Конечно, Хрущев не мог удержаться от того, чтобы не попытаться вбить клин между канцлером и Эйзенхауэром. «Мы придаем огромное значение предстоящим переговорам с американским президентом, — писал он. — Возможно, они приведут к „прорыву“ в отношениях между двумя сверхдержавами». При этом делался намек, что германский вопрос может быть решен и за спиной Аденауэра, так как предстоящие «беседы в Кэмп-Дэвиде не могут ограничиться только проблемой выращивания кукурузы и огурцов».
Хрущев надеялся, что его послание произведет должный эффект, и энергично принялся утрясать последние детали своего визита в США.
В АМЕРИКУ — ВСЕЙ СЕМЬЕЙ
Хрущева не покидало некое горделивое чувство: приглашение в Америку — это его личный триумф. Ни один российский или советский руководитель до него — даже царь — не бывал в Соединенных Штатах.
Но интересно другое. Читая барабанные реляции прессы о том, как «наш Никита Сергеевич» приехал и враз покорил Америку, трудно представить, что на самом деле он страшно боялся ехать туда. Хотел и боялся.
Хрущев искренне надеялся установить хорошие отношения с Эйзенхауэром и убедить капиталистов начать торговать с Москвой. Ему хотелось доказать американцам, что он не обманывает, когда предлагает мирное сосуществование, — пусть они окажут давление на свое правительство, чтобы оно уступило по германской проблеме и разоружению.
Но сможет ли он, крестьянский сын и полуграмотный рабочий, иметь дело с высокообразованными и блестящими представителями западного мира? В уме у него не раз звучало предостережение Сталина:
— Слепые котята, ну что вы можете без меня? Пропадете. Обведут вас империалисты вокруг пальца. Вы даже врага различить не можете.
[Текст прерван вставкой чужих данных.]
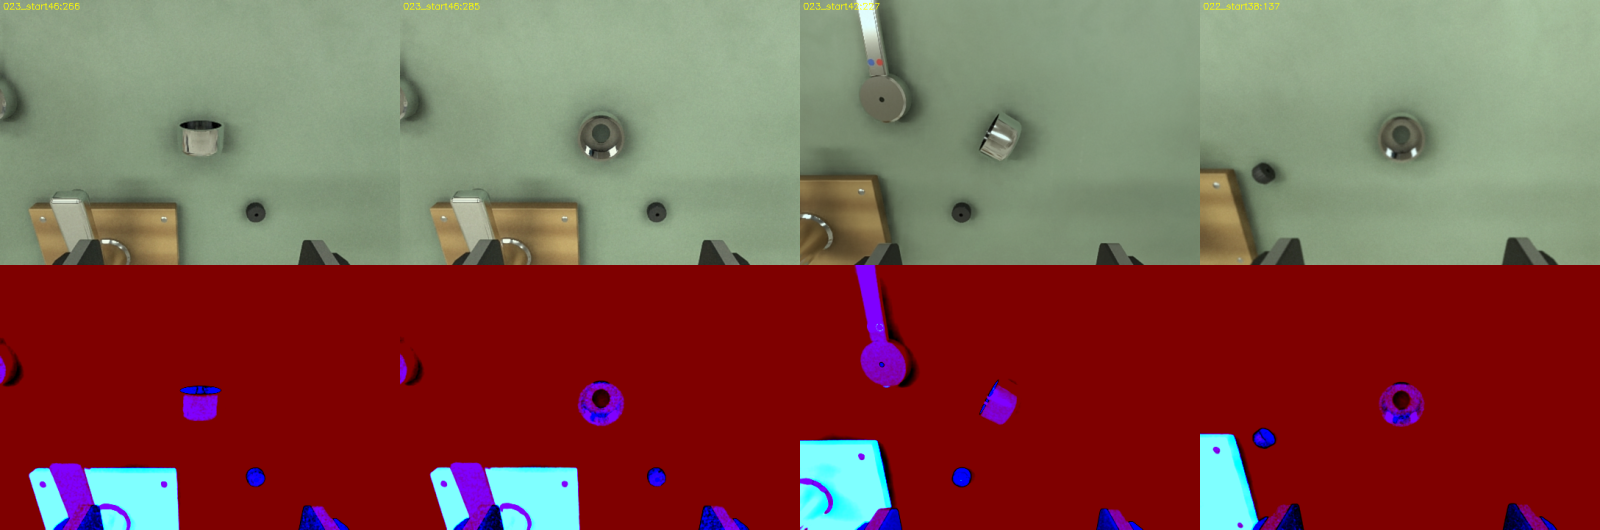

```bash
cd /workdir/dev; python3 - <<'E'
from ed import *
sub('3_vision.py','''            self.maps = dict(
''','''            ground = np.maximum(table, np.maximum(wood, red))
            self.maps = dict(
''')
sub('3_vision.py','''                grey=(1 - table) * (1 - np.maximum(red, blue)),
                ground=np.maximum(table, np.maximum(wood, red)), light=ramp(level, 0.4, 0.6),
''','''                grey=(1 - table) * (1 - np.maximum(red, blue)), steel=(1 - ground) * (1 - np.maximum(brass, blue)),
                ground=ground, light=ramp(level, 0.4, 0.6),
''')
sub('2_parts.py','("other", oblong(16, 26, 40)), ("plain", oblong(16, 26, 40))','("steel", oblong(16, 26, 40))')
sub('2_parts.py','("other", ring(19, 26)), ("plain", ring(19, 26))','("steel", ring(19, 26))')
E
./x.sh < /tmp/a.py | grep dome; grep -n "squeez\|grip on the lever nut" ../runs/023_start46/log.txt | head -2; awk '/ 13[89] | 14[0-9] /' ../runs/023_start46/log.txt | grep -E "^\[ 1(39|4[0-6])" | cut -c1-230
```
Видимо, поэтому Хрущева постоянно точил червь сомнения: а достойно ли его принимают? Не хотят ли американцы унизить честь и достоинство Советского Союза?
Это было какое-то полумистическое чувство, идущее из глубины веков, — от Запада всегда ждали подвоха. А может быть, от классового подхода к жизни — они-де все-таки баре, а нас за ровню не считают…
Теперь эти страхи могут показаться несерьезными и даже смешными. Но они были. И поведение Хрущева в Америке никак не понять, если упустить из виду эти моменты.
С одной стороны, его распирало от гордости.
— Видите, чего мы добились за эти годы, — втолковывал он своему окружению. — Разве могли мы подумать, что меня, простого рабочего, капиталисты позовут в гости?
А в душе копился страх: а вдруг обманывают, заманивают, хотят унизить, по носу щелкнуть — сиди, мол, знай свой шесток. Впрочем, эти страхи он сам ярко изобразил в своих магнитофонных задиктовках, хотя они были сделаны много лет спустя, уже на пенсии. Значит, запало в память: «Мы несколько беспокоились о том, какая будет встреча, какая процедура, не будет ли этим устроена какая-то дискриминация… Я помню, что когда первые контакты устанавливались с буржуазным миром, то советские делегации приглашали — не знаю, по какому вопросу, — на Принцевы острова, и тогда в газетах разъясняли, что такое Принцевы острова. Эго туда собирают бездомных собак, где они подыхают. Одним словом, это была какая-то дискриминация… Вот я и думал, не является ли Кэмп-Дэвид именно таким местом, куда президент приглашал меня на несколько дней».
Эти страхи задали немало хлопот нашему посольству в Вашингтоне. Во-первых, нужно было убеждать Москву, что Кэмп-Дэвид — это не место, где собирают бездомных собак, а вполне приличная загородная резиденция президента США. В Москву лично для Хрущева пошла справка. Кэмп-Дэвид — это дача президента в трех часах езды от Вашингтона, говорилось в ней. Вокруг — лес и горы. Ею любил пользоваться президент Ф. Рузвельт. Он называл это поместье «Шангри-Ла». Трумэн им не пользовался. Эйзенхауэр назвал его Кэмп-Дэвид в честь внука.
Во-вторых, нужно было добиться от Вашингтона, чтобы Хрущева принимали по первому разряду, как главу государства, со всеми вытекающими отсюда протокольными почестями. Наказ был строг: передать американцам, что при ответном визите Эйзенхауэра в Москве встретят точно так же, как Хрущев будет принят в Америке.
В Вашингтоне между прочим был составлен довольно точный психологический портрет советского премьера, разумеется, конфиденциальный, который назывался «Хрущев: человек и его взгляды». В нем, в частности, говорилось: «Гордясь своим пролетарским происхождением, он тем не менее полон решимости получить полное признание и все почести, оказываемые руководителю великой державы. Решительно борясь против прославления личности Сталина, он позволяет во все большей степени льстить самому себе».